Un projet de déviation de la route nationale 4, pour contourner Sainte-Anne, est actuellement en enquête publique. Aussitôt, un Comité Contre le Projet s'est constitué. Voyons tout cela de plus près.
Le bourg de Sainte-Anne représente un bouchon d'étranglement pour les automobilistes qui veulent se rendre dans la partie Est de Grande-Terre ou, à l'inverse, qui veulent rejoindre Pointe-à-Pitre et les zones industrielles, en partant de cette région touristique de l'île. Avec le développement accéléré de Saint-François, ce bouchon prend des proportions considérables, mettant les nerfs des conducteurs à rude épreuve et produisant des nuisances importantes dans le secteur de Sainte-Anne.
L'Administration, toujours en retard d'une guerre, met actuellement en enquête publique un projet de contournement pour résoudre ce problème. Si tout va bien, la réalisation du projet sera terminée dans 15 ans, alors que le problème est déjà sérieux actuellement et risque de devenir tragique dans quelques années. Bon, de cela nous avons l'habitude, si gouverner c'est prévoir, il faut aussi tenir compte des intérêts à relatif court termes de nos gouvernants.
Par contre, j'ai été frappé par la qualité du projet, s'il arrive un peu tard, il ne sera pas ridicule lors de sa mise en exploitation. La déviation démarre très en amont de Sainte-Anne et rejoint la route actuelle très en aval, empruntant un tracé nouveau, mieux adapté que la route de contournement actuelle (qui passe par les Grands-Fonds), que personne n'utilise car elle est beaucoup plus longue et beaucoup plus scabreuse que la route du bord de mer. La déviation réussit même l'exploit d'être plus directe que la route actuelle et de passer par des zones très peu habitées. Son gabarit et les ouvrages associés (rond-points, bretelles d'accès…) sont dignes de ce que devront être les routes de Guadeloupe dans 15 ans et donne à penser que ce tronçon sera complété, pour doter, cette zone à fort développement, d'un accès enfin correct. D'autre part, j'apprécie l'idée que la route du bord de mer soit réservée au trafic purement touristique, pendant que la circulation intense se fera par une route intérieure.
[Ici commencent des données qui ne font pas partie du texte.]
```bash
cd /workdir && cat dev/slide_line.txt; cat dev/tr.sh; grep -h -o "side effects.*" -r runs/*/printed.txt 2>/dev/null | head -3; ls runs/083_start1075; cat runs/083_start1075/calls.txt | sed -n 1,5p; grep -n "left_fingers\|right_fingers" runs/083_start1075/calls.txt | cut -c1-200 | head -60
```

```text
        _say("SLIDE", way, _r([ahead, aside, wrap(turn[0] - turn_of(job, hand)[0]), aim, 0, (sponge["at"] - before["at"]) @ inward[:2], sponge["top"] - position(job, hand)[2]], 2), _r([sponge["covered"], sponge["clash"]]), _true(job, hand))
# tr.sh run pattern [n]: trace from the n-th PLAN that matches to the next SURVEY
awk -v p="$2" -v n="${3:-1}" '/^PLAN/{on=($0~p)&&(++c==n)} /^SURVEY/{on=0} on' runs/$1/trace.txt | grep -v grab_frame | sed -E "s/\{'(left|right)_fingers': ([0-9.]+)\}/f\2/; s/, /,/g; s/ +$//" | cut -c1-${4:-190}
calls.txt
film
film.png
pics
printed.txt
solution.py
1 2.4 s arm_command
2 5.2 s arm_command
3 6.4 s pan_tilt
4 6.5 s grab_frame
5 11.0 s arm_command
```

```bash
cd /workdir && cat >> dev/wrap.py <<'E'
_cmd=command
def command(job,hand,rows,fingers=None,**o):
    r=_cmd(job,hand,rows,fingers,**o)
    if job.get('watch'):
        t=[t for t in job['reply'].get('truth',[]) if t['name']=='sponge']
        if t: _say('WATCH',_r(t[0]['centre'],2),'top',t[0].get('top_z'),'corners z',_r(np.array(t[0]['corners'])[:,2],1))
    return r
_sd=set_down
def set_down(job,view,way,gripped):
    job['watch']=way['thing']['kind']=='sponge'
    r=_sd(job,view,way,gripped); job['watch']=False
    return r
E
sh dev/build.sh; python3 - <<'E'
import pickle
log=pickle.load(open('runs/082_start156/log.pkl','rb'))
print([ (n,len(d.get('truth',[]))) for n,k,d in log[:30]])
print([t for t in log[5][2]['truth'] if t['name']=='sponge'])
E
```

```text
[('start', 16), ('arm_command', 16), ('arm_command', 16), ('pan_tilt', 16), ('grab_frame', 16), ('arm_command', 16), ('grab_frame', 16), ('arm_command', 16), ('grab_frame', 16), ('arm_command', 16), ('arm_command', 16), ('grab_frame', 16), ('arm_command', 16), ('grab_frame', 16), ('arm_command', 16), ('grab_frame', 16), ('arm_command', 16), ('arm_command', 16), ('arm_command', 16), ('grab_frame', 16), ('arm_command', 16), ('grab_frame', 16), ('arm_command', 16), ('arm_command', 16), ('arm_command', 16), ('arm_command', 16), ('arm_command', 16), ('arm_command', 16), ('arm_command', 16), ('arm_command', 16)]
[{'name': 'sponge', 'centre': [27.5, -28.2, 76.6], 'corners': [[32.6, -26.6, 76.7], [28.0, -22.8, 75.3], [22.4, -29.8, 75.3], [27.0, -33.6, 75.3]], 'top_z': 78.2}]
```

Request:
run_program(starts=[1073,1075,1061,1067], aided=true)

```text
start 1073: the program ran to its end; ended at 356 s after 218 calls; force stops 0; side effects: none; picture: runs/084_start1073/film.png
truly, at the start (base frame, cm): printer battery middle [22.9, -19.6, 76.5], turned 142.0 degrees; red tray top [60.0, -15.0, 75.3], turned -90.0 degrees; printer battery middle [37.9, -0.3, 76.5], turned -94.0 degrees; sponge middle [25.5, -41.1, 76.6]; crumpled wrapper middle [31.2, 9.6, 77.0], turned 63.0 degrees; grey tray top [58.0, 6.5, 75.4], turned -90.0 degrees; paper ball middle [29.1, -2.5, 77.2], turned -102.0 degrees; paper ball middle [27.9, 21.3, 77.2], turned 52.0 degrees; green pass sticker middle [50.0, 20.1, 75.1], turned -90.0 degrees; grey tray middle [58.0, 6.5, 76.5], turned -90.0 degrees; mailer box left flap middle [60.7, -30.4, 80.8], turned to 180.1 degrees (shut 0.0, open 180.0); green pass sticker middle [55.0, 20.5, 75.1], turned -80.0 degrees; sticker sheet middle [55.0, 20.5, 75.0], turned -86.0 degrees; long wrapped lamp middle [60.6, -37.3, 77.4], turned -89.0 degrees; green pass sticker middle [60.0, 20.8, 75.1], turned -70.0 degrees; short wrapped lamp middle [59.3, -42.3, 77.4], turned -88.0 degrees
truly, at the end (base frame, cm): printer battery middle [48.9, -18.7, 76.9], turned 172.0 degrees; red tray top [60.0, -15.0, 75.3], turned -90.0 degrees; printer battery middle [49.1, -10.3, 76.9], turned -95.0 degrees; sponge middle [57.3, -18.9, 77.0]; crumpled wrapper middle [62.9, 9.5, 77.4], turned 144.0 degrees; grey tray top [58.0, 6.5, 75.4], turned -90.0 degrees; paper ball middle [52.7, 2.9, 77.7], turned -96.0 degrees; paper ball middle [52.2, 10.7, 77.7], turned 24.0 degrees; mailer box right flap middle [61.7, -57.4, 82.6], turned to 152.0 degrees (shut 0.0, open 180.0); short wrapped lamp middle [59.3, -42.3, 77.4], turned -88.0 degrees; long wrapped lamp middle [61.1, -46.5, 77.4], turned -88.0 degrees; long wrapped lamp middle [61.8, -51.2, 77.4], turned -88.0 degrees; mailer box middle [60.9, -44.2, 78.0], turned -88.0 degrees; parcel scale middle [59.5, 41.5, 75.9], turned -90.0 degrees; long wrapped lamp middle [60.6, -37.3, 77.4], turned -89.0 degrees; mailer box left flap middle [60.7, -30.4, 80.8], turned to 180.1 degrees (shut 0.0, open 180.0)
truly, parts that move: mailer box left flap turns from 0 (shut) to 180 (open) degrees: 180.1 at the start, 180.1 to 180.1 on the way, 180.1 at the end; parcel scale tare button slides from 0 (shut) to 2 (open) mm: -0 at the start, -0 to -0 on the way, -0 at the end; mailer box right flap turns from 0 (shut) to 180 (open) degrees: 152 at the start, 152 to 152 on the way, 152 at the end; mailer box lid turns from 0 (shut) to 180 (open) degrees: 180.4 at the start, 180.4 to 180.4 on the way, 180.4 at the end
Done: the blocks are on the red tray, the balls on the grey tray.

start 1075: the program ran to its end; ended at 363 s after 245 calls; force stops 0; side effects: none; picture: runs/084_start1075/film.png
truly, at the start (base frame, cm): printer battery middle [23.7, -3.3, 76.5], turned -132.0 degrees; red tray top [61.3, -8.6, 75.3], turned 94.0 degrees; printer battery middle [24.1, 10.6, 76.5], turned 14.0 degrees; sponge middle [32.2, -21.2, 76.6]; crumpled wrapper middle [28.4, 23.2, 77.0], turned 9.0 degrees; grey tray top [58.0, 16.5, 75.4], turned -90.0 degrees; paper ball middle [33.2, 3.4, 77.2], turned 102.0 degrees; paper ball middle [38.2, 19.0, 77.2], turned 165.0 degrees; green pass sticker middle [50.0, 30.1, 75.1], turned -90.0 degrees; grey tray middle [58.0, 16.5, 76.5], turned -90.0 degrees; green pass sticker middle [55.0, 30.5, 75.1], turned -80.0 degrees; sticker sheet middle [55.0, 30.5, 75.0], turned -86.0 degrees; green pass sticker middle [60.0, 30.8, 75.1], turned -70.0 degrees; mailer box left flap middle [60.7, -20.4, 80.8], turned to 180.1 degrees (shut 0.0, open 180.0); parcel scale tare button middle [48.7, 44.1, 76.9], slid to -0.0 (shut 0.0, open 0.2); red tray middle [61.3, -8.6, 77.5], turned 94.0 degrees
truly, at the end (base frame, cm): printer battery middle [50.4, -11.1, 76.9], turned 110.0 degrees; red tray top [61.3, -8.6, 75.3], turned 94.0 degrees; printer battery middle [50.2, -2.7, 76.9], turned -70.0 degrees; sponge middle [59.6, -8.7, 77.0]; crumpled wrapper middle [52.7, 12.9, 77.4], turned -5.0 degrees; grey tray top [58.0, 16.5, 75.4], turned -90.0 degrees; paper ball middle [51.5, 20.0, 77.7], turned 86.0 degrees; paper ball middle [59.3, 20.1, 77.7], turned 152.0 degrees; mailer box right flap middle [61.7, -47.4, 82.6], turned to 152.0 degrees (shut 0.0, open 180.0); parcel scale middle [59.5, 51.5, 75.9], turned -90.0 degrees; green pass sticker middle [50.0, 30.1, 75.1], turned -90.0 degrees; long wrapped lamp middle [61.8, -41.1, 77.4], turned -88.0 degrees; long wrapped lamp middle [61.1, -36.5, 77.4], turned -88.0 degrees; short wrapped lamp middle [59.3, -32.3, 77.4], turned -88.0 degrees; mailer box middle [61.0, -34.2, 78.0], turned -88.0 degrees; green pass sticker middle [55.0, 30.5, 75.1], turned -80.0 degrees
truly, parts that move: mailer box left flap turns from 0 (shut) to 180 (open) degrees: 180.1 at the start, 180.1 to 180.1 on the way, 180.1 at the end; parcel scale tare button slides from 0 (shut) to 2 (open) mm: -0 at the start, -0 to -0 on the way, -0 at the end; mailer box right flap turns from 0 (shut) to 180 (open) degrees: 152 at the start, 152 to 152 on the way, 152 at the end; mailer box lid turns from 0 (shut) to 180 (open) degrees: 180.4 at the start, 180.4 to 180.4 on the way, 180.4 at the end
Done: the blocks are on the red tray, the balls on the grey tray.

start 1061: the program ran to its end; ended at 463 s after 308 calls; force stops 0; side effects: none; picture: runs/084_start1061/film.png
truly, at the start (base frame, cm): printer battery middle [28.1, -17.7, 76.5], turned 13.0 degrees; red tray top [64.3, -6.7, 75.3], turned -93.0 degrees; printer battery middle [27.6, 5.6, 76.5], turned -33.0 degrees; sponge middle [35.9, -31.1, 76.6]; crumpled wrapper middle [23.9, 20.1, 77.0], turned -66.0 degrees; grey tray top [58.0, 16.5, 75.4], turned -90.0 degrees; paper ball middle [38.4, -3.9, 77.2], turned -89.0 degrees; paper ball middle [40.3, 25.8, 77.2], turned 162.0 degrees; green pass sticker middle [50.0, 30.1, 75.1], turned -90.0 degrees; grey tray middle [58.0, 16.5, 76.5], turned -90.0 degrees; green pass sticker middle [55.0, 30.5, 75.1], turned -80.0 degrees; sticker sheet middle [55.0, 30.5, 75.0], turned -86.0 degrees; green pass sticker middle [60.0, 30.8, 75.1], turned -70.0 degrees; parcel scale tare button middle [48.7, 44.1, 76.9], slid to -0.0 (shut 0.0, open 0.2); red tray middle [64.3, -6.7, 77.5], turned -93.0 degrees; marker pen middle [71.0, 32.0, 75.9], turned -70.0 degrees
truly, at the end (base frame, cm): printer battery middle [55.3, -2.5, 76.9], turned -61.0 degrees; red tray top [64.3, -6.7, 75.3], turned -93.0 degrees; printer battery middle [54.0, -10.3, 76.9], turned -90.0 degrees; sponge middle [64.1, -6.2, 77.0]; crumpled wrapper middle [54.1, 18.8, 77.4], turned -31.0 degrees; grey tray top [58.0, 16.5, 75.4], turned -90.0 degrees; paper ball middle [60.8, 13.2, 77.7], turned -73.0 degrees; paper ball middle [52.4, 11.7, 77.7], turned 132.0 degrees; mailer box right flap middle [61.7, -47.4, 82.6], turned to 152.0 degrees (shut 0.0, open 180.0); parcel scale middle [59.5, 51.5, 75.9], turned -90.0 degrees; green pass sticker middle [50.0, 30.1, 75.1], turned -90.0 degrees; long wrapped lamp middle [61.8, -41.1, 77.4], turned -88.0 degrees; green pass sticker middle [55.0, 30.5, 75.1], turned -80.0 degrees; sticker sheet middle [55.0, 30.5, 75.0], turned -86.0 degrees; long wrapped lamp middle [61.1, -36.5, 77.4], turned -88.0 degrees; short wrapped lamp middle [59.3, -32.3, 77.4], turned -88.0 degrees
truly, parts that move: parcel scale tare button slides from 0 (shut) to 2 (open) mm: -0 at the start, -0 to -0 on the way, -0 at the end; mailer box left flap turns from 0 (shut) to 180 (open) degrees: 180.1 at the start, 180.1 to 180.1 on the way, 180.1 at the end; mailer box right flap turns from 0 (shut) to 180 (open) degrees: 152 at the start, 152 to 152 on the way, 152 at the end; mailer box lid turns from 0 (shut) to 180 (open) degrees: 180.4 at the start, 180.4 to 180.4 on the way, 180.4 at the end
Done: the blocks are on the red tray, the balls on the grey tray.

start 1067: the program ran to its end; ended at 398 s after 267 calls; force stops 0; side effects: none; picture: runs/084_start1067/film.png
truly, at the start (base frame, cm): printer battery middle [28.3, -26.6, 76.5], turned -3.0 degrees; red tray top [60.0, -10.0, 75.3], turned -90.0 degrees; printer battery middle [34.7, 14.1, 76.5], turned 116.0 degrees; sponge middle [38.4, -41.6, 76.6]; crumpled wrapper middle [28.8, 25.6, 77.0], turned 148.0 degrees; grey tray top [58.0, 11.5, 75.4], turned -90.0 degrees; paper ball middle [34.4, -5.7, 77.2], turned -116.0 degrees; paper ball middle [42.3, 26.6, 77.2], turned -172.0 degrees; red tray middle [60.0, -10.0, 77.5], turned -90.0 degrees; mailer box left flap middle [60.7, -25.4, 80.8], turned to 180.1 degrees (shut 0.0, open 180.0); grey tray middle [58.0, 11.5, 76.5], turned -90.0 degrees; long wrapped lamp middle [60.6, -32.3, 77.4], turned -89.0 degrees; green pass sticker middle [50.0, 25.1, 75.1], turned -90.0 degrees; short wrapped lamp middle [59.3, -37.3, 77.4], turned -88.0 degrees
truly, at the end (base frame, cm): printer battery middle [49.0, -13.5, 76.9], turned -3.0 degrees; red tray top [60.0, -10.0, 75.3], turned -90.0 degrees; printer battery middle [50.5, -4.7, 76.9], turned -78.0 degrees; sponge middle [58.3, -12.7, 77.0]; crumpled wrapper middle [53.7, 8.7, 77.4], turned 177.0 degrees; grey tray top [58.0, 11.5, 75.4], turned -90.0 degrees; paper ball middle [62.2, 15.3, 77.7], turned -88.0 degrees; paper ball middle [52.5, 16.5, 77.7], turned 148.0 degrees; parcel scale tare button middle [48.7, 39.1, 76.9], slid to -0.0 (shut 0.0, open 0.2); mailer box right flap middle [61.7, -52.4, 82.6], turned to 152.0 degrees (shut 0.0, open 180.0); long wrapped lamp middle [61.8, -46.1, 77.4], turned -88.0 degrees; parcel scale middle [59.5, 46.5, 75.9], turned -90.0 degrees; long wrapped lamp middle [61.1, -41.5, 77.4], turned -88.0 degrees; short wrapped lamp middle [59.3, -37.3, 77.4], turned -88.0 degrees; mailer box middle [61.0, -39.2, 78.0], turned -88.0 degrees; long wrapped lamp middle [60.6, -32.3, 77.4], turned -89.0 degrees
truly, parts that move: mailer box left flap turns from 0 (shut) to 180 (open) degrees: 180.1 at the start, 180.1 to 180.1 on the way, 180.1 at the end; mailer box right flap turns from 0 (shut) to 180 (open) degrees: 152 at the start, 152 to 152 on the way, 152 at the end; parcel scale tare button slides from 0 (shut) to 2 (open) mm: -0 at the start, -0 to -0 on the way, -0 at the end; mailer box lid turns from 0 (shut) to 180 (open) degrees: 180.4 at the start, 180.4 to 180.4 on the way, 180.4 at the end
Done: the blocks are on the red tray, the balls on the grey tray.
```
Enfin, un bon travail de technocrates !
Mais voilà, qui dit route nouvelle, dit expropriations, nuisances pour des gens installés dans un secteur tranquille, voire destruction de quelques éléments intéressants de l'environnement. Une fois de plus, l'intérêt particulier est confronté à l'intérêt public.
En bref : doit-on, au nom de la sauvegarde d'un état présent des lieux, étouffer le développement économique d'une région ?
Cette question n'est pas sans intérêt, mais fort difficile à solutionner avec élégance !
Quels sont les arguments du Comité Contre ?
--- un projet trop gigantesque,
--- une route trop importante,
--- ...
Tous les éléments positifs, que j'indiquais plus haut, deviennent des critiques. Tous les habituels arguments écologistes sont repris avec soin : destruction de manguiers plusieurs fois centenaires, de zones de nidification et de reproduction des oiseaux, de zones agricoles…. Favorisons le transport en commun…
Je peux d'autant mieux le dire que je serai touché moi-même par les nuisances : je ne vois, dans ces arguties, que les témoignages du désarroi de ceux que la déviation va perturber ou léser.
Ce préoccupent-ils des nuisances que subit la nombreuse population qui vit près de la route actuelle ?
Ce demandent-ils ce que sera la vie des habitants de Saint-François, quand il leur faudra 2 heures pour se rendre sur leur lieu de travail, dans une île grande comme un mouchoir de poche ?
Mes amis, mes voisins, je comprends votre colère, mais ne peut-on pas, de temps en temps, penser aux autres, à ceux qui vivent dans la même société que nous ?
Il reste encore beaucoup de sites tranquilles sur Marie-Galante, où les routes goudronnées sont encore rares.